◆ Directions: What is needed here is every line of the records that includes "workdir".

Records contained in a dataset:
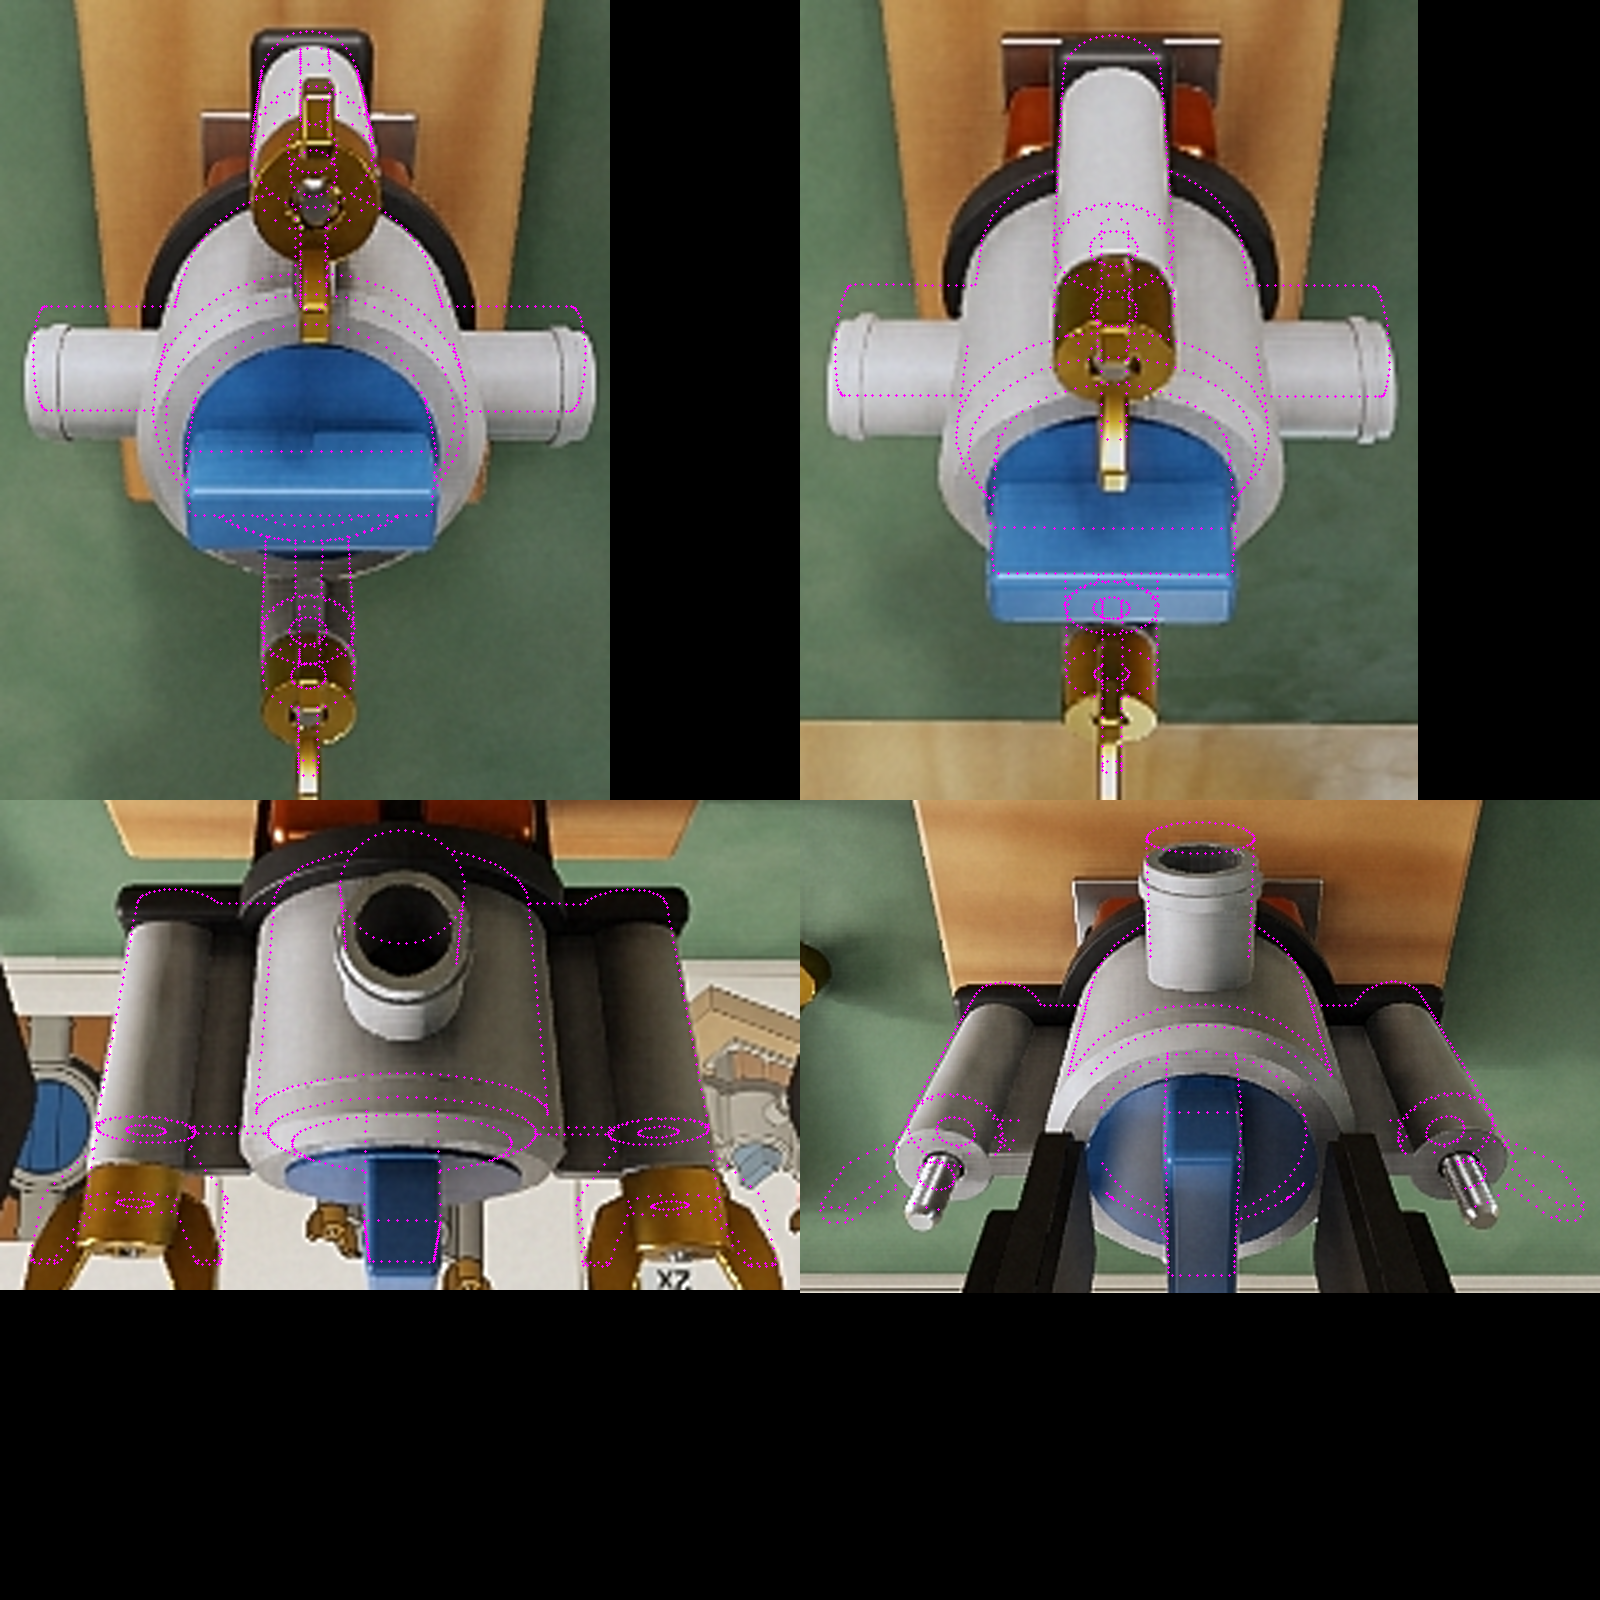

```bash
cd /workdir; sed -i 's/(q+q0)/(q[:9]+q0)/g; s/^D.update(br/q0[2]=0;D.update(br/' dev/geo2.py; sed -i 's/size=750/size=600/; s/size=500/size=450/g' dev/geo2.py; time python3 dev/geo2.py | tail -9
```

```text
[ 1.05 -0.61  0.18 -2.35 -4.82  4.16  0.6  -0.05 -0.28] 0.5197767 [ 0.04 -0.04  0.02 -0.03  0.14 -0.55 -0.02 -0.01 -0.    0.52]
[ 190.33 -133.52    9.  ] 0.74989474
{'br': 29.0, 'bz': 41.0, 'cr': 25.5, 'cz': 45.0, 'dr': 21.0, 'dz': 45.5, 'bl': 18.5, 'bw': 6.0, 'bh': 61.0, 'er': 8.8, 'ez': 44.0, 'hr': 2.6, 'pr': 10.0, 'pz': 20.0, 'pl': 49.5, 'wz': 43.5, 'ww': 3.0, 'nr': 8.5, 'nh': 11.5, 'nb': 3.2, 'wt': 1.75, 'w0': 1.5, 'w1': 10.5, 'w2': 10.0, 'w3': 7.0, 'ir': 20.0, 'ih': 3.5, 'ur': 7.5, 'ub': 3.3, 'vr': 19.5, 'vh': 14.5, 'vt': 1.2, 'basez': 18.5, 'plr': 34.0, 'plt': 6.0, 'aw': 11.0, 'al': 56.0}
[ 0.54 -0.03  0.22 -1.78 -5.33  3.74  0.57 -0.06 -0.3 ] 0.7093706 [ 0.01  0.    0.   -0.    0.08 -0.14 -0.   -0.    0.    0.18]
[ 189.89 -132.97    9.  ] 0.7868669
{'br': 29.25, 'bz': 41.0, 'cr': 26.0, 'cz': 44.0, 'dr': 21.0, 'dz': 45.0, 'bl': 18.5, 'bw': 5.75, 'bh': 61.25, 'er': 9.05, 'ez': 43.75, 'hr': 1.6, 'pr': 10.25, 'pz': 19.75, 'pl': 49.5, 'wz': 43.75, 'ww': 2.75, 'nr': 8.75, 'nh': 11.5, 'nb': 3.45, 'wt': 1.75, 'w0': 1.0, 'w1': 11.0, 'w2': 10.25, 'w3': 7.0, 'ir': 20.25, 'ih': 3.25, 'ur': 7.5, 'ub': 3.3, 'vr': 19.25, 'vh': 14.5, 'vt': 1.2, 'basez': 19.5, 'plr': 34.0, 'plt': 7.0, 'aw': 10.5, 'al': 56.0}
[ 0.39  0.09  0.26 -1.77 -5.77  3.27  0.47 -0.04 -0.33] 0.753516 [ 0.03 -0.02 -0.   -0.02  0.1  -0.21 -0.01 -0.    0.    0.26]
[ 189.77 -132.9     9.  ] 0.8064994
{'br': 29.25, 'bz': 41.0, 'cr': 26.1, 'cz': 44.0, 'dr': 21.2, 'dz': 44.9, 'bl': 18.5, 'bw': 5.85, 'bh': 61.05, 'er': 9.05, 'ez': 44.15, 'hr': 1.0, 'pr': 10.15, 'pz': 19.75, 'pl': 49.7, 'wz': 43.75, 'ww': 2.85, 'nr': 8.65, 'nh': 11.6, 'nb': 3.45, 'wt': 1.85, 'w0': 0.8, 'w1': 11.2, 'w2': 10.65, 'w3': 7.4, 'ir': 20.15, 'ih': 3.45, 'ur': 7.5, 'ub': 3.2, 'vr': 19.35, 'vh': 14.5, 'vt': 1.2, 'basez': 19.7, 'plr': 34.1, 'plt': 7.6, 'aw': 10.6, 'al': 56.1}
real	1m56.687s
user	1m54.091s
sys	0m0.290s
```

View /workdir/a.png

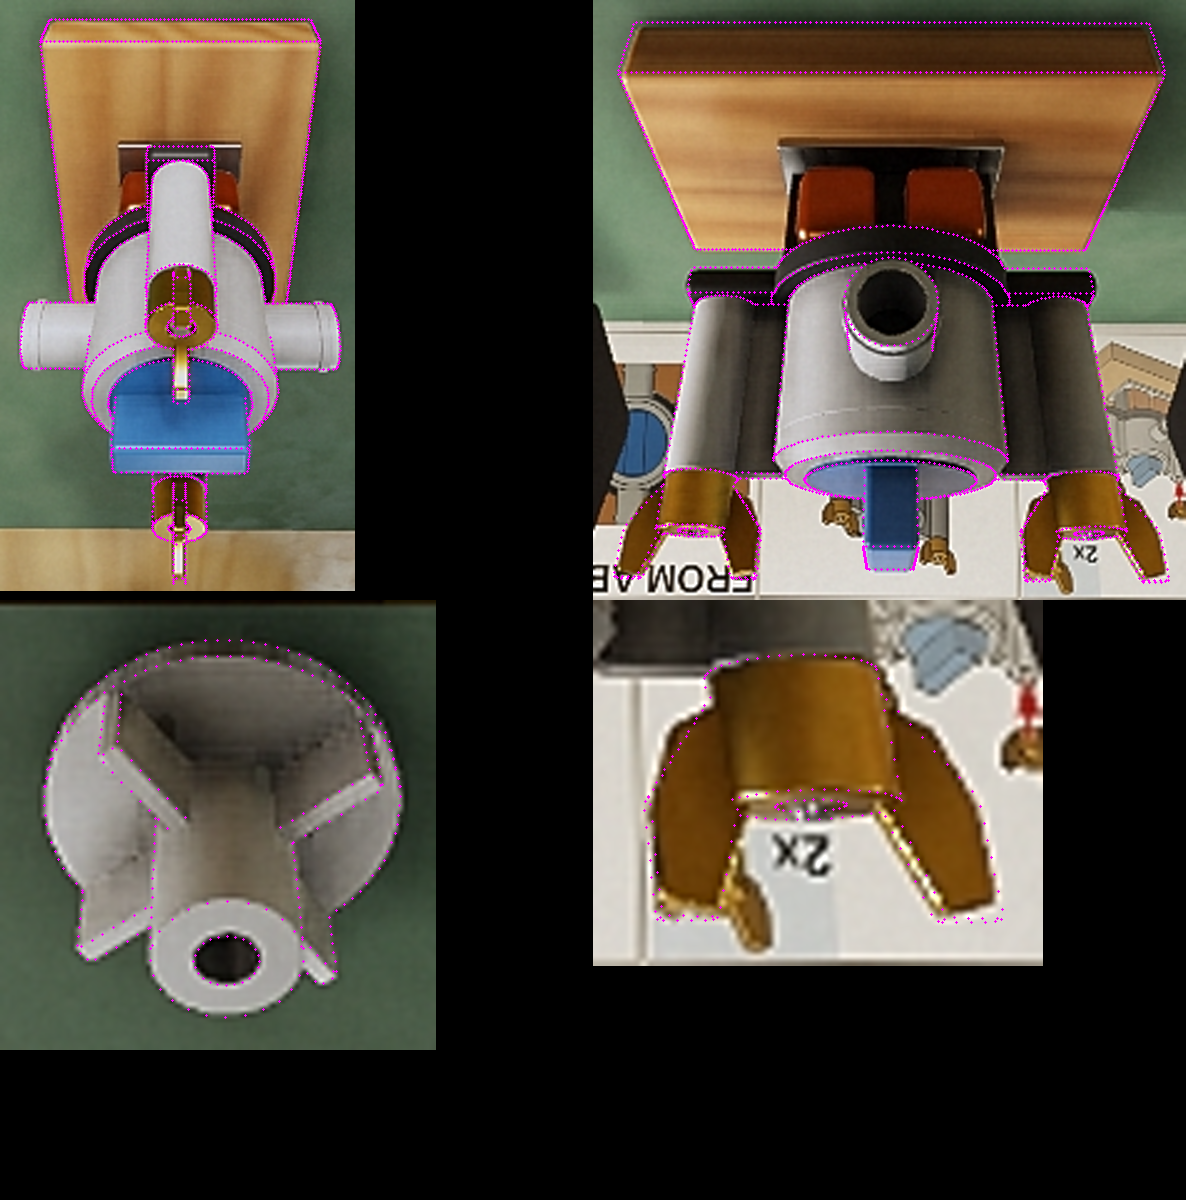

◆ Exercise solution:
cd /workdir; sed -i 's/(q+q0)/(q[:9]+q0)/g; s/^D.update(br/q0[2]=0;D.update(br/' dev/geo2.py; sed -i 's/size=750/size=600/; s/size=500/size=450/g' dev/geo2.py; time python3 dev/geo2.py | tail -9
View /workdir/a.png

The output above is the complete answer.